Die Präventionskurse, die als Angebot seiner Abteilung laufen und von Engelhardt angeregt und mit erarbeitet wurden, umfassen jeweils zehn Trainingseinheiten, die einmal pro Woche stattfinden. Die Kurse zielen auf eine Verbesserung der Hüftgelenksfunktionen, die Kräftigung der hüft- und beckenstabilisierenden Muskulatur, Körperhaltung und richtiges Gehen sowie das Erarbeiten von individuellen Übungsprogrammen, mit denen zuhause weiter trainiert werden kann. „Wir machen beispielsweise Übungen mit Bällen, Stäben und Pads, wobei es beispielsweise um das Vorbeugen von Stürzen oder das Gleichgewicht geht. Dabei gibt es sozusagen als Hausaufgabe jede Woche neue Übungen, die sich leicht auch allein machen lassen“, so Petra Altekruse, eine der beiden Leiterinnen.
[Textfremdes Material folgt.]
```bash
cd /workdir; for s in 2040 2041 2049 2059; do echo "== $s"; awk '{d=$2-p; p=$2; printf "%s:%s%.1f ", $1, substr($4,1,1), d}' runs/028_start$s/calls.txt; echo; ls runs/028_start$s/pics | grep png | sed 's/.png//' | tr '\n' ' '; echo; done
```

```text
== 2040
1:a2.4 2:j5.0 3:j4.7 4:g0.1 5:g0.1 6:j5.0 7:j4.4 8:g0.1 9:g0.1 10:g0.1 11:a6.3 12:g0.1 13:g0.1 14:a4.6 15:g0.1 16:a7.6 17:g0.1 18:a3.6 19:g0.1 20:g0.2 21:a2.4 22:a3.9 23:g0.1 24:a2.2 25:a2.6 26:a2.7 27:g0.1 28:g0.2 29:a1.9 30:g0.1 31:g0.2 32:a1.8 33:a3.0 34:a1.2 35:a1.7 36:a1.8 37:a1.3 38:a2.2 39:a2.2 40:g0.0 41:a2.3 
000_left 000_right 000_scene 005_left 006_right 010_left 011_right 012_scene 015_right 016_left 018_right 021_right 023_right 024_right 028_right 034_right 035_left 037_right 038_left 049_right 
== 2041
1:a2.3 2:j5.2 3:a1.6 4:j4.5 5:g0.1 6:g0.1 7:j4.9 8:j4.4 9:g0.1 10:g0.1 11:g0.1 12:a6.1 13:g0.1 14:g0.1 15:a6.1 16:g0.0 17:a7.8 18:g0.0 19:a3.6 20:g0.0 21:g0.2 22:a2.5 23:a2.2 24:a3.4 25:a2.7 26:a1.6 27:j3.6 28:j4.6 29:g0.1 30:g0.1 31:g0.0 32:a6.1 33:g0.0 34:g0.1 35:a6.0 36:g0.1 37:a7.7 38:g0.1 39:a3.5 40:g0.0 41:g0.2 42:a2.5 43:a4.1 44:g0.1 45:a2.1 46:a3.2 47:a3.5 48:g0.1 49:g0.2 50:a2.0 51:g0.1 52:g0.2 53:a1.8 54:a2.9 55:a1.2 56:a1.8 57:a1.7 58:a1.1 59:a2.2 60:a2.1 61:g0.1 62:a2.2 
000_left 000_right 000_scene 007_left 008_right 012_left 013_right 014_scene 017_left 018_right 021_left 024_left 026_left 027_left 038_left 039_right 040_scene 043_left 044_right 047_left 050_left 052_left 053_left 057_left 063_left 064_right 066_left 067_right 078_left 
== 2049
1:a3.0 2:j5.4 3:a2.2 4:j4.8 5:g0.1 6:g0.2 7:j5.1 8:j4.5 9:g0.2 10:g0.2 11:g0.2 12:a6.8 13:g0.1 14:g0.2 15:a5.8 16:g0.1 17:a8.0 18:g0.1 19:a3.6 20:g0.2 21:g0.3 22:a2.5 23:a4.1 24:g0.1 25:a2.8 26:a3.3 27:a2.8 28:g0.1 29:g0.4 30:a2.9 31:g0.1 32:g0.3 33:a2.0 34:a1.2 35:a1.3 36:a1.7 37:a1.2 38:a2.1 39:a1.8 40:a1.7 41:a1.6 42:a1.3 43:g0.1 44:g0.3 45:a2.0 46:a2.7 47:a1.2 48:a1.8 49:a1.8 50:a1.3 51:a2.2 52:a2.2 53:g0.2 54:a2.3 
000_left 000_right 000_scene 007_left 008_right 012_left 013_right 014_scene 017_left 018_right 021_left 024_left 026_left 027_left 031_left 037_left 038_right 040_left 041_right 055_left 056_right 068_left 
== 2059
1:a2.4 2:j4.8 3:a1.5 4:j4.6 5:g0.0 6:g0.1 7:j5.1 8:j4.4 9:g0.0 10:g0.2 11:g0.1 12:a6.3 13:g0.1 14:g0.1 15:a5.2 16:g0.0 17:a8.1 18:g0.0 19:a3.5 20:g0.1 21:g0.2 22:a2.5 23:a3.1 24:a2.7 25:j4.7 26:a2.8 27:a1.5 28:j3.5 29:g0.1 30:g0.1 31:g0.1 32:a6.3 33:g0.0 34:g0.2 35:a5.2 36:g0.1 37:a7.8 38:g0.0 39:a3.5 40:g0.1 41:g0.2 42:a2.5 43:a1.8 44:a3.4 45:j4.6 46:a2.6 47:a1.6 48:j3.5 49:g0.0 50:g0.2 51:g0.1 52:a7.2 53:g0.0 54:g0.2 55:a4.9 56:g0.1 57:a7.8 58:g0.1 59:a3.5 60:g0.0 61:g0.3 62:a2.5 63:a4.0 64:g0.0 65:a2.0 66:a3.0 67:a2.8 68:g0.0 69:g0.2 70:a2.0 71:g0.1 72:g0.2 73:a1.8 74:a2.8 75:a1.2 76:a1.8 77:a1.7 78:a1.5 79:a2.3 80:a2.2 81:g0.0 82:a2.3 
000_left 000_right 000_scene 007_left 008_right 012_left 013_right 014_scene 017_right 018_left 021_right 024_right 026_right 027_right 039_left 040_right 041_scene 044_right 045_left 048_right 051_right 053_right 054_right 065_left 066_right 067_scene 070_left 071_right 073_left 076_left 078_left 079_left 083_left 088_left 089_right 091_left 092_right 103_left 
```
Engelhardt wies darauf hin, dass die beiden Physiotherapeutinnen die Kurse aus reiner Eigeninitiative aufgebaut haben. „Sie machen das rein freiwillig und verdienen damit auch kein zusätzliches Geld. Dass sich unsere Mitarbeiter so für die Patienten engagieren, finde ich wirklich toll“, meinte er.

Nach Meinung von Engelhardt ist Präventionssport „absolut sinnvoll“, um Verschleißerkrankungen an der Hüfte und anderen Gelenken vorzubeugen.In der Altersgruppe der 60-70-Jährige zeige jeder Zweite Arthrosezeichen an den Hüftgelenken. „In Deutschland fallen nach den jüngsten Zahlen, die mir bekannt sind, jährlich Gesundheitskosten von etwa 350 Milliarden Euro für medizinische Reparatureingriffe an, aber es werden nur 180 Millionen Euro für Prävention ausgegeben. Das ist ein krasses Missverhältnis zu Lasten der Gesellschaft und der Betroffenen“, so Engelhardt.

Von Ärzten begleitet

Die beiden Physiotherapeutinnen Petra Moormann-Lorek und Petra Altekruse haben Fortbildungen absolviert, um als Übungsleiterinnen arbeiten zu können. Die Kurse werden von ihnen geleitet und jeweils von Ärzten des Klinikums Osnabrück medizinisch begleitet. Zurzeit gibt es zwei Kursgruppen mit jeweils zehn bis zwölf Teilnehmern, die sich immer donnerstags in einem Raum auf dem Finkenhügel treffen. Es sind Männer und Frauen im Alter zwischen 60 und 70 Jahren dabei, aber es können auch jüngere oder ältere Teilnehmer kommen. „Wir haben einige Teilnehmer, die bereits seit 2011 fortlaufend in die Kurse kommen“, berichtete Altekruse.

Die Kurse sind auch als Rehabilitationssport nach einer Hüft-OP geeignet. Ein Einstieg ist grundsätzlich immer möglich, besser aber ist es, zum Beginn neuer Kurszyklen anzufangen, da die Übungen aufeinander aufbauen. Die Kurstermine dauern jeweils 60 Minuten und es fallen Kosten von 85 Euro für zehn Trainingseinheiten (inklusive Übungsbuch) an. Der Höhe der Kostenerstattung hängt von den Regelungen der jeweiligen Krankenkassen ab.